Algumas experiências sobre o caminho da iniciação cristã dão conta de que tudo começa depois da solenidade de Pentecostes e segue, domingo a domingo, a Quaresma e o tempo pascal do ano seguinte. Esta formação, conhecida como catecumenal, mais do que ser doutrinária, é enfocada como discipulado, cuja principal característica é adquirir um modo de ser e de viver consoante ao de Jesus.
Diante da constatação de que é urgente uma mudança nos rumos do atual modelo de catequese e consequentemente da mudança do perfil do (a) catequista é que a Conferência Nacional dos Bispos do Brasil em sua 47ª Assembléia Geral (2009), colocou o tema da Iniciação à vida cristã como um tema prioritário e desta Assembléia originou-se um documento da série Estudos da CNBB.[2]

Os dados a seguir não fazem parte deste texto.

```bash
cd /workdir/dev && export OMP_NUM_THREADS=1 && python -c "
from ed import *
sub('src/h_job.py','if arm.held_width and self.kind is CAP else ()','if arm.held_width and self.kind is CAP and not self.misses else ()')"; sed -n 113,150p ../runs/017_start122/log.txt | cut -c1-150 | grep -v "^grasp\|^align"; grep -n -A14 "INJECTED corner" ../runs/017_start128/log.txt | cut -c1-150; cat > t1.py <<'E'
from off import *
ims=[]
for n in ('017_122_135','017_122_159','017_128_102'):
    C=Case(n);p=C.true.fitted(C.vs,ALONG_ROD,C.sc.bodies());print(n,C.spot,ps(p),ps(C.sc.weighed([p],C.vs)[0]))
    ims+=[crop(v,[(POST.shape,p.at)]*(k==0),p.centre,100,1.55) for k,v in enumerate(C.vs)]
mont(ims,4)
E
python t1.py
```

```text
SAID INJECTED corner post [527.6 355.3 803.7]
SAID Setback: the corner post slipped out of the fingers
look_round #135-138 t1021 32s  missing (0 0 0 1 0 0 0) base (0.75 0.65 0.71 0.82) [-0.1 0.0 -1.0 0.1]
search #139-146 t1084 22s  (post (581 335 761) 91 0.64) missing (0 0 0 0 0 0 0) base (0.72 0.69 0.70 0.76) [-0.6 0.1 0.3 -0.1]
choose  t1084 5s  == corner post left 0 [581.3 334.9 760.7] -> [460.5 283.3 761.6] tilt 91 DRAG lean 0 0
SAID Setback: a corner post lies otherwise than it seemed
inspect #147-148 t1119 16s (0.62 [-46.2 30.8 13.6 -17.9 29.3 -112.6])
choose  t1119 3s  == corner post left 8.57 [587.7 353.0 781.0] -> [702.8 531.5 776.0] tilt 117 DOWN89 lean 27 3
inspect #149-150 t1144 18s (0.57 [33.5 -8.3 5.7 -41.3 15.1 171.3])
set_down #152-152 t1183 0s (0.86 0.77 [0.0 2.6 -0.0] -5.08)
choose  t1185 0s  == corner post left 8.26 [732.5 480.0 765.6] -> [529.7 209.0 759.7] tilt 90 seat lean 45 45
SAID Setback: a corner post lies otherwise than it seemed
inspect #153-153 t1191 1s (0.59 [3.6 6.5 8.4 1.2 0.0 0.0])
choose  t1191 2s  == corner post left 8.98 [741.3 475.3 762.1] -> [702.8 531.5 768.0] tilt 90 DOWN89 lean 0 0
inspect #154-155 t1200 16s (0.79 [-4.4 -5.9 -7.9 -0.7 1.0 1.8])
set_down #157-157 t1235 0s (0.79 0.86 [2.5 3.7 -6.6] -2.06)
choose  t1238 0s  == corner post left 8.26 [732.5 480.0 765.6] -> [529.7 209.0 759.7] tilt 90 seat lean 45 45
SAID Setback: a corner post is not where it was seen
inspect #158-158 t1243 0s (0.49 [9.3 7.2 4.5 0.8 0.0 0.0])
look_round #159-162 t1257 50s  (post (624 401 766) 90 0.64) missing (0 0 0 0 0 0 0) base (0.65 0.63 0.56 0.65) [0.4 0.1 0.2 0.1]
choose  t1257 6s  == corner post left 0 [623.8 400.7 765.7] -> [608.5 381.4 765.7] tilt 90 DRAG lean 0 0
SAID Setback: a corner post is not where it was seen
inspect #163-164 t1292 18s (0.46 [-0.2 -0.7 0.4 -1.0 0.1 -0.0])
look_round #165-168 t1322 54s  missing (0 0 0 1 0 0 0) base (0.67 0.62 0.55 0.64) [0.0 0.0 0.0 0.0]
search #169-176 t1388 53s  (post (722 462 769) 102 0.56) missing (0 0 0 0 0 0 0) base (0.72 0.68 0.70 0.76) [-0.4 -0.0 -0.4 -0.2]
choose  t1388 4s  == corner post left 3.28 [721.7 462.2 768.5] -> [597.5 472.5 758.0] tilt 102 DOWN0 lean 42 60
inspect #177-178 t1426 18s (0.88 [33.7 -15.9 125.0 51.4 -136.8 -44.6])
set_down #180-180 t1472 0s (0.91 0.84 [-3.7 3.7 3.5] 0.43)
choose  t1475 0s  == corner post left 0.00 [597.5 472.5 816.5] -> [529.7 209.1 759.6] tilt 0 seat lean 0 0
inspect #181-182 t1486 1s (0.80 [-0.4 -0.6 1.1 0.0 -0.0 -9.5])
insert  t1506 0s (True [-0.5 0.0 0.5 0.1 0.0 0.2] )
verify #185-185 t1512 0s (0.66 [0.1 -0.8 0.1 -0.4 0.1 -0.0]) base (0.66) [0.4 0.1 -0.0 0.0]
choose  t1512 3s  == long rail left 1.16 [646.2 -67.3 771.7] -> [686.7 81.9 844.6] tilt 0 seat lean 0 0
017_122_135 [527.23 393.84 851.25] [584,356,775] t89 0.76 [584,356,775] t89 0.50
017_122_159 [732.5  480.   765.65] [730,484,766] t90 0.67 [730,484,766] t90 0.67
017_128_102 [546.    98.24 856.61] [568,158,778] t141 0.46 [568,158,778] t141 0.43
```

Como são utilizados alguns autores no texto e não há um consenso em torno da nomenclatura utilizada – iniciação cristã e catecumenato, neste texto os termos serão utilizados como sinônimos. Explicitando: para os especialistas no assunto há nuances ou divergências na compreensão destes termos Alguns entendem que o catecumenato é todo o processo da iniciação cristã, mas isto não é correto, sendo o catecumenato apenas uma das fases de preparação que o candidato percorre antes de receber os sacramentos[3]. Outros afirmam que a “iniciação cristã” e “catecumenato” são tomados como sinônimos[4]; entretanto, faz-se necessário uma distinção, uma vez que a Iniciação Cristã põe o acento no sacramental e o catecumenato está relacionado mais com a catequese.[5]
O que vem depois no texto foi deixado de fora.